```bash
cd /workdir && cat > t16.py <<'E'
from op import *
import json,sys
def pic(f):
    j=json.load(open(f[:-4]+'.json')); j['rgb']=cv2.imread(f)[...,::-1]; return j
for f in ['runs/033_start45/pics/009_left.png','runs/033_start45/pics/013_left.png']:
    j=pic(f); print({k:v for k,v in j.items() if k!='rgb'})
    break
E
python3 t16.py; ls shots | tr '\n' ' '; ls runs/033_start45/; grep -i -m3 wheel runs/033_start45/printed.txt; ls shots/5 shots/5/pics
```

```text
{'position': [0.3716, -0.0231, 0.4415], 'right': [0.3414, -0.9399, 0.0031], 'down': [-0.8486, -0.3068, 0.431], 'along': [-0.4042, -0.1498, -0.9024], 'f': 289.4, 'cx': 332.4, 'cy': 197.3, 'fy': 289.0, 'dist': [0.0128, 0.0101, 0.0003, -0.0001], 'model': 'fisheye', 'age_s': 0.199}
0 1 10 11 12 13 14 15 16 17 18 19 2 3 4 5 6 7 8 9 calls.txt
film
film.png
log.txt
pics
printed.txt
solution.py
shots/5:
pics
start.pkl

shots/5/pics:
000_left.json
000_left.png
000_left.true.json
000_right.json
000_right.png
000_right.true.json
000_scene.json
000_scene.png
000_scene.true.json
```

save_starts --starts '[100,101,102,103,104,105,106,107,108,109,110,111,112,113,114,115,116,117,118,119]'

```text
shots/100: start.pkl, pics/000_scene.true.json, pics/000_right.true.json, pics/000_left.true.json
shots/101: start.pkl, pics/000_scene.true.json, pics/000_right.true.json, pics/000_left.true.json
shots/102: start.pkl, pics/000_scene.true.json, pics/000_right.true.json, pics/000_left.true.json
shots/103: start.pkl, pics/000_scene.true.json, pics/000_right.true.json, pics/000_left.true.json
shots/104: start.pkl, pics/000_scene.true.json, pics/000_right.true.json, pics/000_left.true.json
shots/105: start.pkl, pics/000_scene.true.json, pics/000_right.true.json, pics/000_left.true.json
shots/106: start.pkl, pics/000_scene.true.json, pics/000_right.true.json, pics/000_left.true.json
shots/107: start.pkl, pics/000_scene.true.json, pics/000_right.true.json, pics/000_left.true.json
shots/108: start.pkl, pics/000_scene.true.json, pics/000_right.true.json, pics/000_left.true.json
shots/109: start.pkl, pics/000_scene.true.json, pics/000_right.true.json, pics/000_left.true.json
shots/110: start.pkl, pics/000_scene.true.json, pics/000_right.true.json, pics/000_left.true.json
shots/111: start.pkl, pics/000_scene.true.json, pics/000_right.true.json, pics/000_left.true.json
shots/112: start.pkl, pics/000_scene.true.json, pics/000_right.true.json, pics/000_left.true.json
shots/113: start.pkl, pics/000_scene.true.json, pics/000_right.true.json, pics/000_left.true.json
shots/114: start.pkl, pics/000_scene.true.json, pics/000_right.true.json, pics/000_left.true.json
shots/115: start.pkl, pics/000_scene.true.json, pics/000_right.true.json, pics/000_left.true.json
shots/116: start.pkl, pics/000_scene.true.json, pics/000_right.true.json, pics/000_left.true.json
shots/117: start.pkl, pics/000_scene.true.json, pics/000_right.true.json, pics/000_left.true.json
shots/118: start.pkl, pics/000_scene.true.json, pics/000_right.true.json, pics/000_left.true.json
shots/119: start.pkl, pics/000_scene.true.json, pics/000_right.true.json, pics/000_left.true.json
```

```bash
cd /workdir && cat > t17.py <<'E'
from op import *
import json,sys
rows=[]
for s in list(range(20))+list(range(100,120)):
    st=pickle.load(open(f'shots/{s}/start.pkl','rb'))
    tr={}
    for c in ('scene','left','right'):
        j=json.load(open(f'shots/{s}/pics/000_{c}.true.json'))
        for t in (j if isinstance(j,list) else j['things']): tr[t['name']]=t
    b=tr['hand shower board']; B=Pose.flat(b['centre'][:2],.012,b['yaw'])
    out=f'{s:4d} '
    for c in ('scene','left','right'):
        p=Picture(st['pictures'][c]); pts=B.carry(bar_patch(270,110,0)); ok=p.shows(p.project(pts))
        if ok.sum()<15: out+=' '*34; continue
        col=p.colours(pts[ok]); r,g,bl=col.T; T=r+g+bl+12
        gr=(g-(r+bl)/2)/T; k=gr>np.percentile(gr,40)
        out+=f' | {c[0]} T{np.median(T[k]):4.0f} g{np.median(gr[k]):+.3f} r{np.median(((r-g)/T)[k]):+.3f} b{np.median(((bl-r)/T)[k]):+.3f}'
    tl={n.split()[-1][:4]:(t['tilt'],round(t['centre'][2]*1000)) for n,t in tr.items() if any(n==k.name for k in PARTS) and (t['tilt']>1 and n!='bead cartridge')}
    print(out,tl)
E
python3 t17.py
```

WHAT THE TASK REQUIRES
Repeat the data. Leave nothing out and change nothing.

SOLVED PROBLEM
```bash
cd /workdir && cat > t16.py <<'E'
from op import *
import json,sys
def pic(f):
    j=json.load(open(f[:-4]+'.json')); j['rgb']=cv2.imread(f)[...,::-1]; return j
for f in ['runs/033_start45/pics/009_left.png','runs/033_start45/pics/013_left.png']:
    j=pic(f); print({k:v for k,v in j.items() if k!='rgb'})
    break
E
python3 t16.py; ls shots | tr '\n' ' '; ls runs/033_start45/; grep -i -m3 wheel runs/033_start45/printed.txt; ls shots/5 shots/5/pics
```

```text
{'position': [0.3716, -0.0231, 0.4415], 'right': [0.3414, -0.9399, 0.0031], 'down': [-0.8486, -0.3068, 0.431], 'along': [-0.4042, -0.1498, -0.9024], 'f': 289.4, 'cx': 332.4, 'cy': 197.3, 'fy': 289.0, 'dist': [0.0128, 0.0101, 0.0003, -0.0001], 'model': 'fisheye', 'age_s': 0.199}
0 1 10 11 12 13 14 15 16 17 18 19 2 3 4 5 6 7 8 9 calls.txt
film
film.png
log.txt
pics
printed.txt
solution.py
shots/5:
pics
start.pkl

shots/5/pics:
000_left.json
000_left.png
000_left.true.json
000_right.json
000_right.png
000_right.true.json
000_scene.json
000_scene.png
000_scene.true.json
```

save_starts --starts '[100,101,102,103,104,105,106,107,108,109,110,111,112,113,114,115,116,117,118,119]'

```text
shots/100: start.pkl, pics/000_scene.true.json, pics/000_right.true.json, pics/000_left.true.json
shots/101: start.pkl, pics/000_scene.true.json, pics/000_right.true.json, pics/000_left.true.json
shots/102: start.pkl, pics/000_scene.true.json, pics/000_right.true.json, pics/000_left.true.json
shots/103: start.pkl, pics/000_scene.true.json, pics/000_right.true.json, pics/000_left.true.json
shots/104: start.pkl, pics/000_scene.true.json, pics/000_right.true.json, pics/000_left.true.json
shots/105: start.pkl, pics/000_scene.true.json, pics/000_right.true.json, pics/000_left.true.json
shots/106: start.pkl, pics/000_scene.true.json, pics/000_right.true.json, pics/000_left.true.json
shots/107: start.pkl, pics/000_scene.true.json, pics/000_right.true.json, pics/000_left.true.json
shots/108: start.pkl, pics/000_scene.true.json, pics/000_right.true.json, pics/000_left.true.json
shots/109: start.pkl, pics/000_scene.true.json, pics/000_right.true.json, pics/000_left.true.json
shots/110: start.pkl, pics/000_scene.true.json, pics/000_right.true.json, pics/000_left.true.json
shots/111: start.pkl, pics/000_scene.true.json, pics/000_right.true.json, pics/000_left.true.json
shots/112: start.pkl, pics/000_scene.true.json, pics/000_right.true.json, pics/000_left.true.json
shots/113: start.pkl, pics/000_scene.true.json, pics/000_right.true.json, pics/000_left.true.json
shots/114: start.pkl, pics/000_scene.true.json, pics/000_right.true.json, pics/000_left.true.json
shots/115: start.pkl, pics/000_scene.true.json, pics/000_right.true.json, pics/000_left.true.json
shots/116: start.pkl, pics/000_scene.true.json, pics/000_right.true.json, pics/000_left.true.json
shots/117: start.pkl, pics/000_scene.true.json, pics/000_right.true.json, pics/000_left.true.json
shots/118: start.pkl, pics/000_scene.true.json, pics/000_right.true.json, pics/000_left.true.json
shots/119: start.pkl, pics/000_scene.true.json, pics/000_right.true.json, pics/000_left.true.json
```

```bash
cd /workdir && cat > t17.py <<'E'
from op import *
import json,sys
rows=[]
for s in list(range(20))+list(range(100,120)):
    st=pickle.load(open(f'shots/{s}/start.pkl','rb'))
    tr={}
    for c in ('scene','left','right'):
        j=json.load(open(f'shots/{s}/pics/000_{c}.true.json'))
        for t in (j if isinstance(j,list) else j['things']): tr[t['name']]=t
    b=tr['hand shower board']; B=Pose.flat(b['centre'][:2],.012,b['yaw'])
    out=f'{s:4d} '
    for c in ('scene','left','right'):
        p=Picture(st['pictures'][c]); pts=B.carry(bar_patch(270,110,0)); ok=p.shows(p.project(pts))
        if ok.sum()<15: out+=' '*34; continue
        col=p.colours(pts[ok]); r,g,bl=col.T; T=r+g+bl+12
        gr=(g-(r+bl)/2)/T; k=gr>np.percentile(gr,40)
        out+=f' | {c[0]} T{np.median(T[k]):4.0f} g{np.median(gr[k]):+.3f} r{np.median(((r-g)/T)[k]):+.3f} b{np.median(((bl-r)/T)[k]):+.3f}'
    tl={n.split()[-1][:4]:(t['tilt'],round(t['centre'][2]*1000)) for n,t in tr.items() if any(n==k.name for k in PARTS) and (t['tilt']>1 and n!='bead cartridge')}
    print(out,tl)
E
python3 t17.py
```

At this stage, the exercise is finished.